One thing we’ve learned from the US election: think twice before ever trusting a poll

Hongkongers should take the findings of even the most seasoned local pollsters with a grain of salt. Just because they come with a PhD and work at a university doesn’t make them more credible

There is science, and then there is pseudo-science. Statistics is an exact science, but polling is not. There is physics, and there is economics. The global financial crisis that started in the United States almost a decade ago shook the very foundations of macroeconomics and its mathematical models. Mainstream, mathematically trained economists have been blamed for failing to predict the financial tsunami.

Now the shock victory of Donald Trump is doing something similar to American pollsters and their survey methods. Virtually no major poll in the lead-up to election day predicted that the Republican president-elect would win. The international science journal Nature has called it “the polling crisis”.

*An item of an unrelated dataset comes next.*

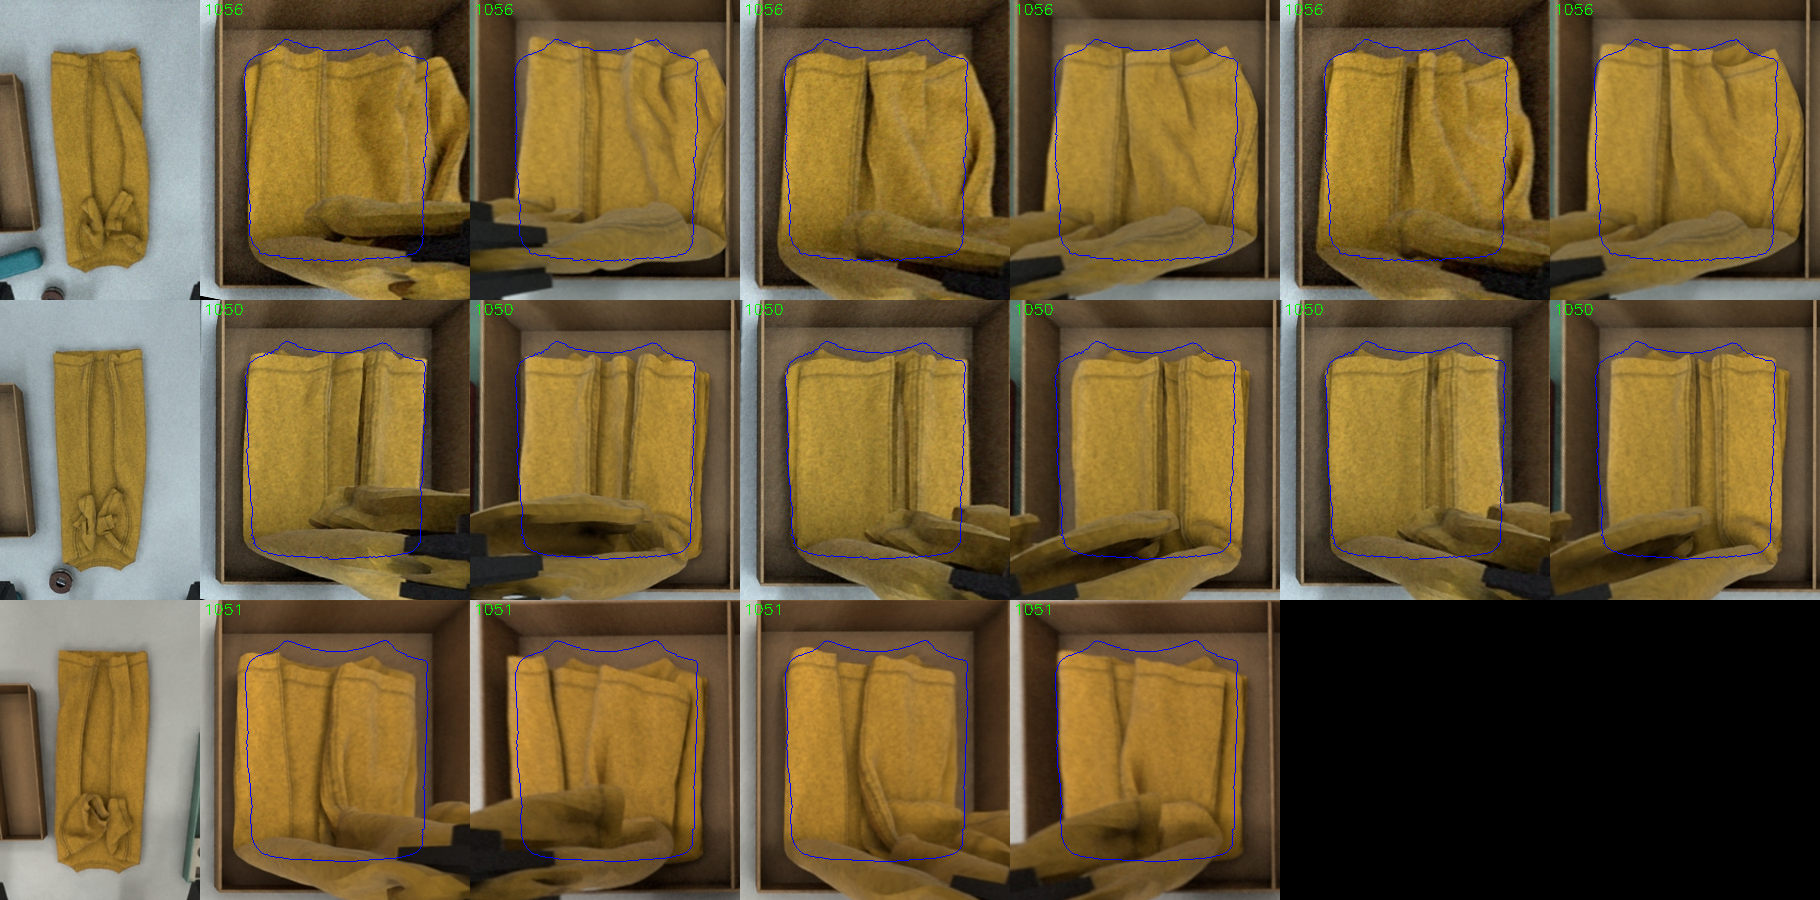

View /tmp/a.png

Americans practically invented public opinion polling, just as they developed the mathematical foundations of macroeconomics after the second world war. If so many bright and experienced pollsters with their financial and intellectual resources got it so spectacularly wrong, what hope is there for their counterparts in the rest of the world? This is especially worrying in societies facing deep divisions and conflicts. An immediate lesson for Hong Kong people: take the findings of even the most seasoned local pollsters with a grain of salt. Just because they come with a PhD and work at a university doesn’t make them more credible. Commonly cited polls in the US such as those by ABC/Washington Post, Ipsos, YouGov and Fox News showed the gap narrowing but still estimated a 3 to 4 percentage point lead for Hillary Clinton. Poll aggregators FiveThirtyEight and the New York Times forecast respectively a 65 and 85 per cent chance for a Clinton victory. The online Huffington Post projected a landslide win for Clinton.

Common polling methods include randomised telephone surveys and online questionnaires. The latter is problematic as people “self-select” to take part. Surveys usually need at least 1,000 participants to make them statistically significant. The trick is to make them representative of the population, factoring in income, education, gender, race and geographic location.

Interestingly, mobile phones are being partly blamed. Fewer people use land lines in the US as more of them own smartphones, which can screen out calls from strangers. But whatever the reasons for the failure, let it be a lesson for Hong Kong people to be sceptical about surveys by political parties or academics with an undisclosed agenda.